City Colleges Walks Back Threats of Class Cancellations at Harold Washington College

harold washington college
Harold Washington College. Marc Monaghan / WBEZ
harold washington college
Harold Washington College. Marc Monaghan / WBEZ

City Colleges Walks Back Threats of Class Cancellations at Harold Washington College

WBEZ brings you fact-based news and information. Sign up for our newsletters to stay up to date on the stories that matter.

A top administrator at Harold Washington College warned department chairs and associate deans this week the school would have to cancel more than 100 classes for the fall semester if they couldn’t find instructors.

“Hopefully, we will find faculty for the sections,” wrote Vincent Wiggins, dean of instruction at the college downtown, in an email. “If we do not have faculty for the sections, we will need to work with advising to relocate the students to different sections.”

But City College leaders are now walking back that email.

Questioned by WBEZ, City Colleges of Chicago officials called it a miscommunication that has been corrected internally. But they could not specifically say how many fall classes they still need to cover across the seven schools, as they say the number changes daily.

The email from Wiggins was forwarded to tutors on Monday by Director of Academic Support Services Celia Chávez, who pleaded with qualified tutors to teach if they could. She said classes would be canceled Friday if a teacher could not be found.

“Many of these courses are already filled with students and closing the sections due to not having a teacher would require schedule changes for students,” she wrote. “Please consider teaching a course this fall. It will put extra money in your pocket and will help us better serve our students.”

A spokesperson for the community college system said no classes would be canceled Friday, but if any were canceled it would be by Aug. 19. Provost Mark Potter said it’s very rare for the school to cancel classes because there is no instructor. Often, he said, it’s for low enrollment.

He could not explain why that deadline was sent to employees.

This miscommunication among college leaders comes a week after Harold Washington’s president was fired for failing to comply with City Colleges’ residency requirements for employees.

All seven City Colleges have seen large enrollment declines over the past decade. Some are concerned about the threat to cancel completely full classes when enrollment is already on the decline and many students are balancing other responsibilities besides school.

“Imagine you’re supporting a family, imagine you’re working your job and you only have certain windows within your week in order to be taking classes,” said Randy Miller, president of City Colleges of Chicago Contingent Labor Organizing Committee, which represents adjuncts. “So if a class in the morning gets canceled, you don’t have the afternoon to make that up. You can’t just switch into another class.”

Miller said the union should have been contacted if there was a need for instructors so they could help find adjuncts across the seven colleges who might still need classes to teach. The union said it was unaware teachers were needed until WBEZ contacted them.

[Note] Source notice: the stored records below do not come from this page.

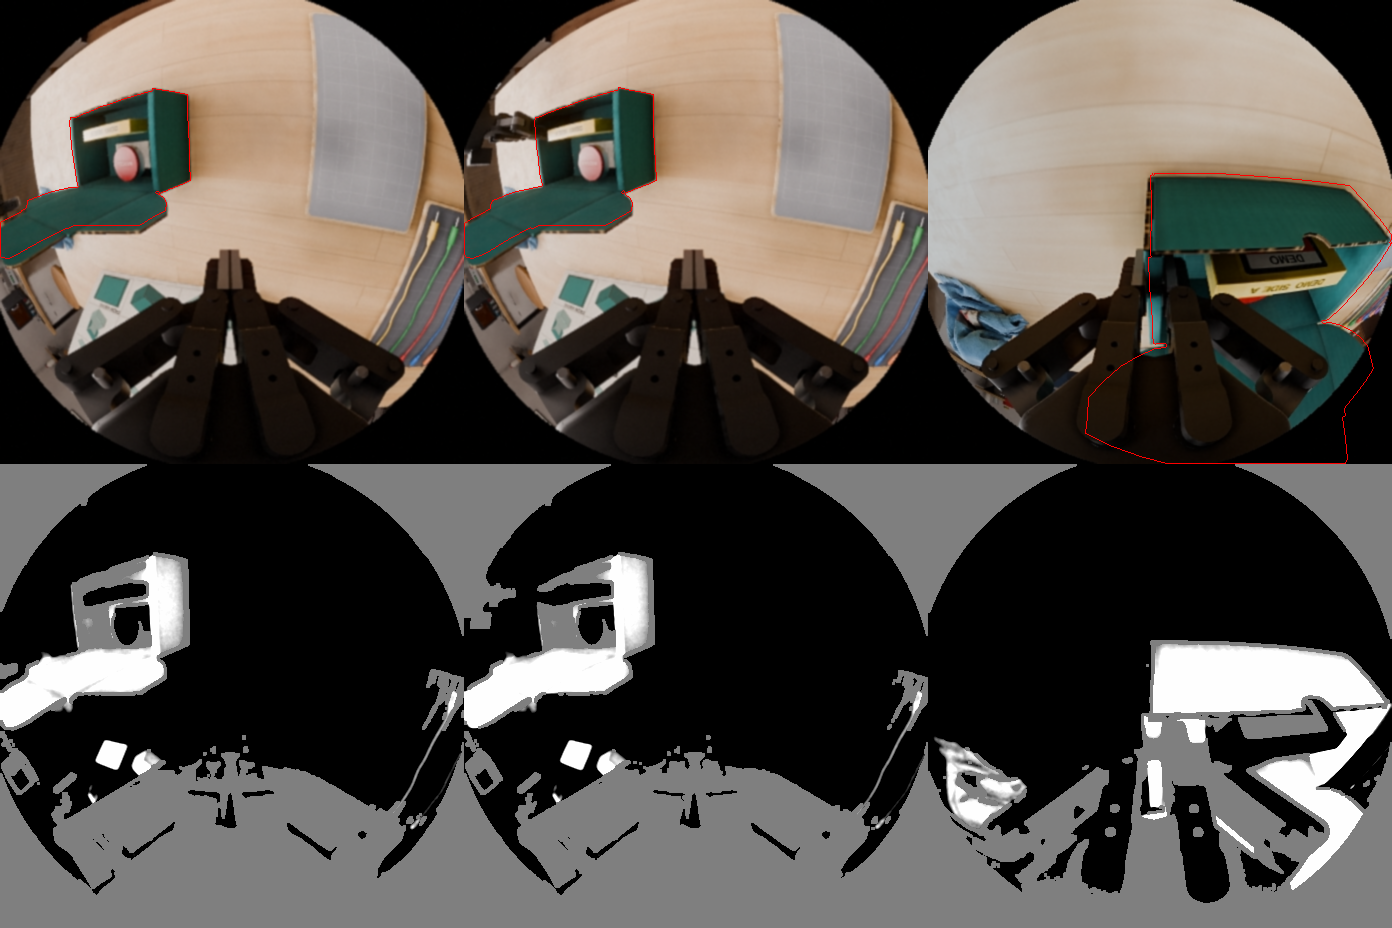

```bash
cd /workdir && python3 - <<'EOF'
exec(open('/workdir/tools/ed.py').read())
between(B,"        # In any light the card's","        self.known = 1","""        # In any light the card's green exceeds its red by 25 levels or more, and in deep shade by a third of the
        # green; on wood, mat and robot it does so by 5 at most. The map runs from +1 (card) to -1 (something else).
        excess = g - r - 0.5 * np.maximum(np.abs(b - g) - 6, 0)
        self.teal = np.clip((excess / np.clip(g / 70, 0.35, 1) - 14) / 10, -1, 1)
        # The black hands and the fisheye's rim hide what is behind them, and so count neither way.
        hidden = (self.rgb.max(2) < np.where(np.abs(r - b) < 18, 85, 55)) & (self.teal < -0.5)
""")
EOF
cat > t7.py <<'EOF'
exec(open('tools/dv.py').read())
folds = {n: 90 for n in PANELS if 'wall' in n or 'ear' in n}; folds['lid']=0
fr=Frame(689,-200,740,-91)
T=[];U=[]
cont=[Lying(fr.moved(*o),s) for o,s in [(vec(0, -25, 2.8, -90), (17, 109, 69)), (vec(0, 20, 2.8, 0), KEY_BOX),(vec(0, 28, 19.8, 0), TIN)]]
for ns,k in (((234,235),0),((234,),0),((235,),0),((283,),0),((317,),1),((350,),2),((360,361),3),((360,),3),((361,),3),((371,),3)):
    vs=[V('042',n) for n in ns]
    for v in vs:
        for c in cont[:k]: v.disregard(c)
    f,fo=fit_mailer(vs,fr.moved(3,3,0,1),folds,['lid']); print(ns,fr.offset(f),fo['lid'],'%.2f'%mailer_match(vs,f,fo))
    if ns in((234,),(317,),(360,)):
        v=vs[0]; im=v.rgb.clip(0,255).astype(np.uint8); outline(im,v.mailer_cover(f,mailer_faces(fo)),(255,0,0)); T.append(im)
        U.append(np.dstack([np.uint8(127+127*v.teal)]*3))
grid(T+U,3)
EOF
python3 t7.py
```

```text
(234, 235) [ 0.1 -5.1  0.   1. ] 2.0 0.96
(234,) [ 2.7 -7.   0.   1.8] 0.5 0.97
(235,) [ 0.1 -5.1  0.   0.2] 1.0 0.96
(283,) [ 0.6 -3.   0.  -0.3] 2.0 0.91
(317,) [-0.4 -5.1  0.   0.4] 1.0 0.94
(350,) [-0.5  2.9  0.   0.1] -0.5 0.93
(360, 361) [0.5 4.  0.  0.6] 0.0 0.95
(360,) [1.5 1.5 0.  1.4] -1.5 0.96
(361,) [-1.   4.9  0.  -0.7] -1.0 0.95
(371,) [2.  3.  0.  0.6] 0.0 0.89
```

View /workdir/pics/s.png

“I’m shocked I had to learn about this issue through a reporter, no offense,” he said. “We’ve made several attempts through labor management to encourage outreach to the union when they’ve got classes that need to be filled, and expressed several times a desire to amplify course availability. So it’s really shocking to me that no one reach out to the union to let us know there’s a need.”

Harold Washington Interim President Peggy Korellis said the list of open courses sent to tutors “should have been cleaned up before it was sent.”

“Our list is nowhere near what you saw,” she said. “That email was sent with best of intentions to reach qualified sources for courses we do still want to hire.”

Korellis said they are not scrambling to fill these spots and it’s normal to have courses listed as “TBA” or “to be assigned” three weeks before classes begin. She said more than 50 adjuncts have been hired this summer to cover classes. She also said there are multiple reasons a class might be listed as a TBA. It could be the case that a contract with a teacher is not finalized.

Miller said all of this is another example of poor communication between City Colleges of Chicago leadership and its labor unions.

“[There’s] a long pattern of decisions that are being made by administrators without a whole lot of input or no input from the faculty, the staff, the unions,” he said. “It has led to just this continuation of a very top-down treatment of the decision-making process at City Colleges.”

In recent weeks, unions representing City Colleges’ full-time faculty, administrative staff, adult educators and adjuncts have protested district administration for changes they’ve made to adult education classes and 29 layoffs recently approved in next year’s budget.

The adjunct union met with City Colleges leaders Friday morning to discuss why they weren’t alerted of the need for teachers and how they could work together more efficiently in the future.

Miller said the union is thinking of creating a written agreement with City Colleges that they send them a list of courses that need instructors up to three weeks in advance so they can alert members.